Kate read the joyful letter slowly. It contained all she hoped for.

She had not postponed Nancy Ellen's wedding. That was all she asked.

She had known she would not be forgiven so soon, there was slight hope she ever would. Her only chance, thought Kate, lay in marrying a farmer having about a thousand acres of land. If she could do that, her father would let her come home again sometime. She read the letter slowly over, then tearing it in long strips she cross tore them and sifted the handful of small bits on the water, where they started a dashing journey toward the river. Mrs. Holt, narrowly watching her, turned with snaky gleaming eyes to her son and whispered: "A-ha! Miss Smart Alec has a secret!"

CHAPTER VII

HELPING NANCY ELLEN AND ROBERT TO ESTABLISH A HOME

THE remainder of the time before leaving, George Holt spent in the very strongest mental and physical effort to show Kate how much of a man he was. He succeeded in what he hoped he might do.

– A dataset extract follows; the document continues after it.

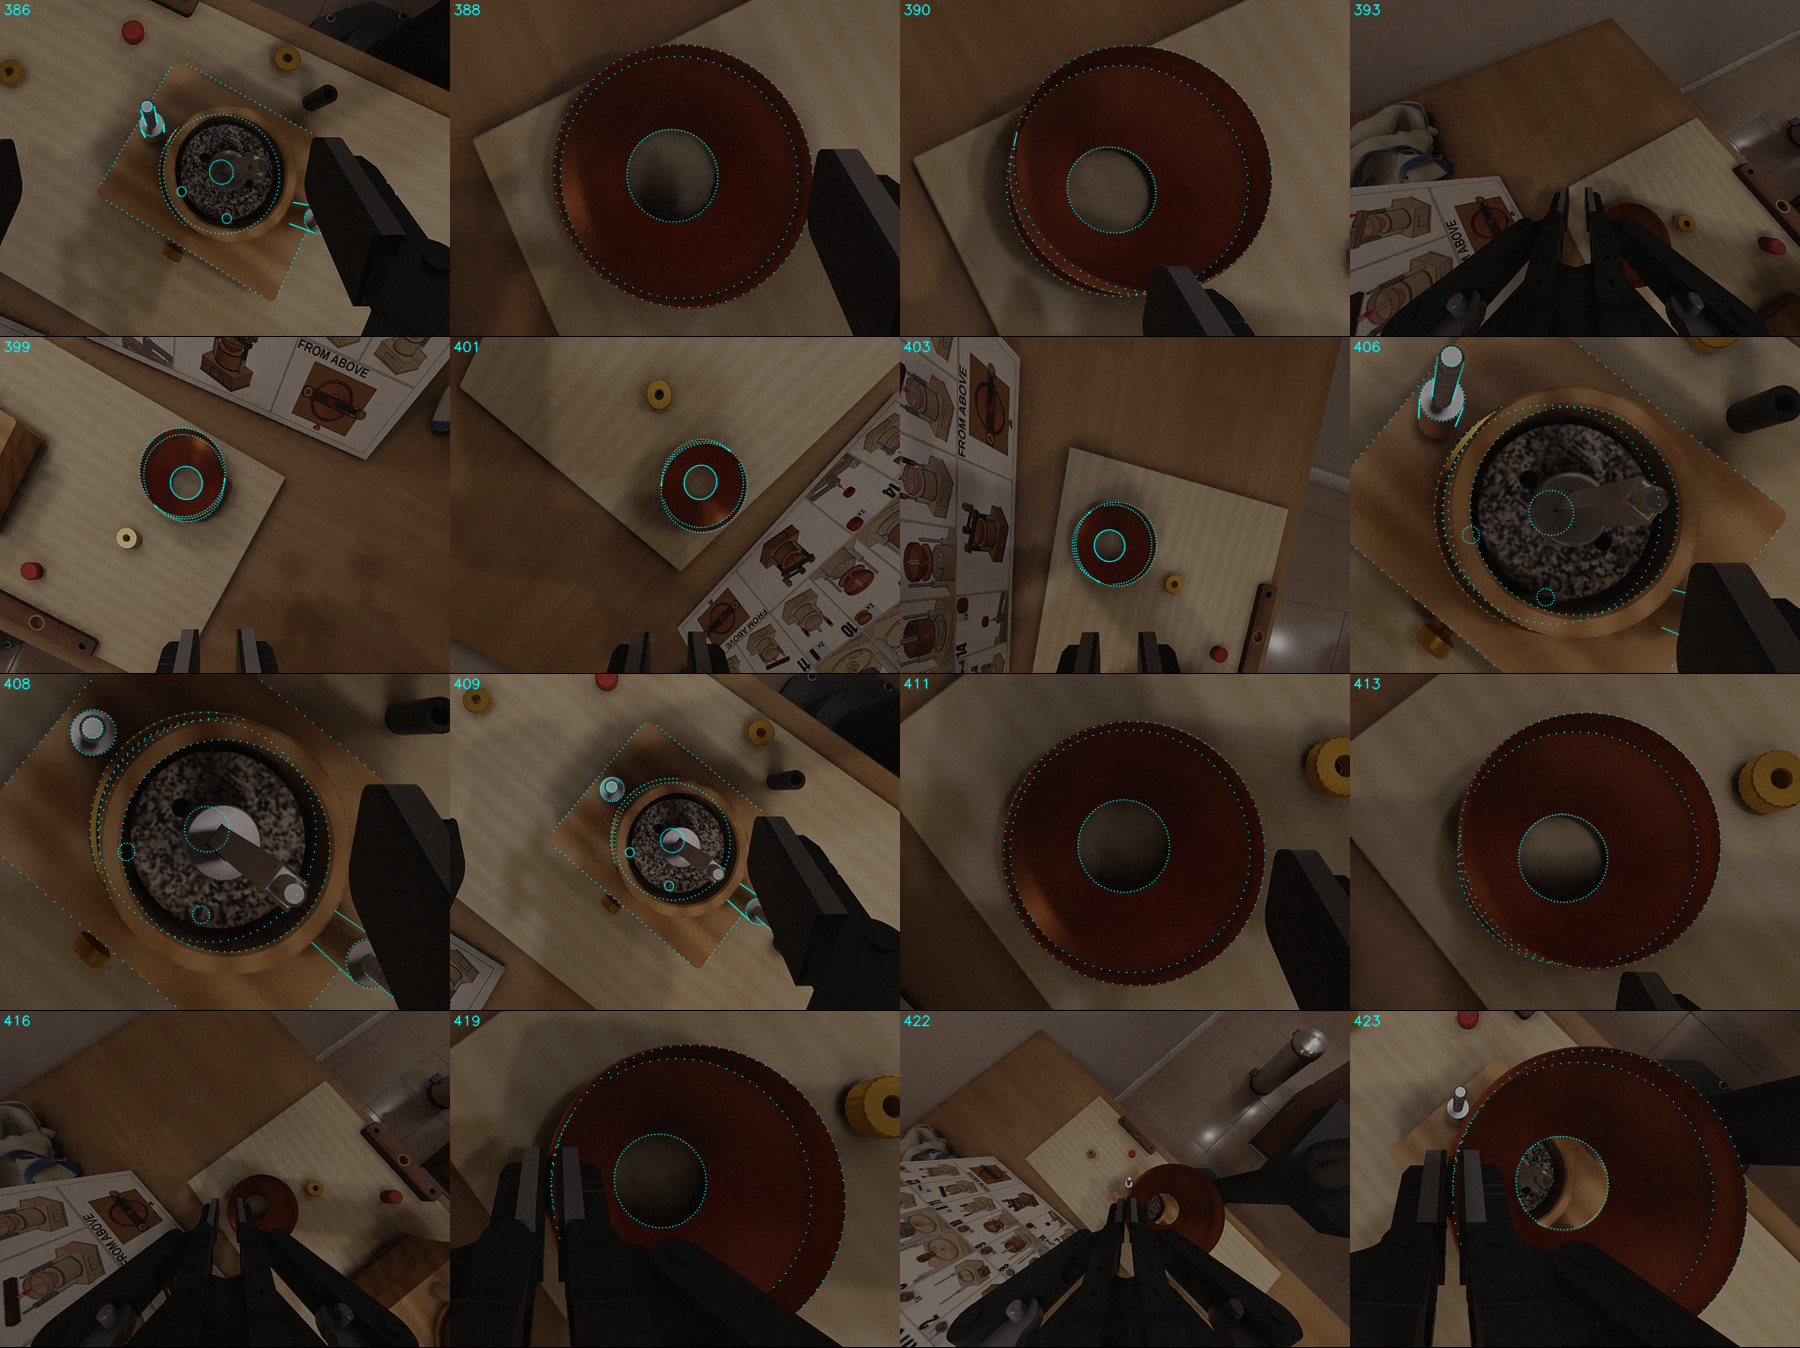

He so influenced her in his favour that during the coming year whenever any one showed signs of criticising him, Kate stopped them by commendation, based upon what she supposed to be knowledge of him.

With the schoolhouse and grounds cleaned as they never had been before, the parents and pupils naturally expected new methods. During the week spent in becoming acquainted with the teacher, the parents heartily endorsed her, while the pupils liked her cordially. It could be seen at a glance that she could pick up the brawniest of them, and drop him from the window, if she chose. The days at the stream had taught them her physical strength, while at the same time they had glimpses of her mental processes. The boys learned many things: that they must not lie or take anything which did not belong to them; that they must be considerate and manly, if they were to be her friends; yet not one word had been said on any of these subjects. As she spoke to them, they answered her, and soon spoke in the same way to each other. She was very careful about each statement she made, often adducing convenient proof, so they saw that she was always right, and never exaggerated.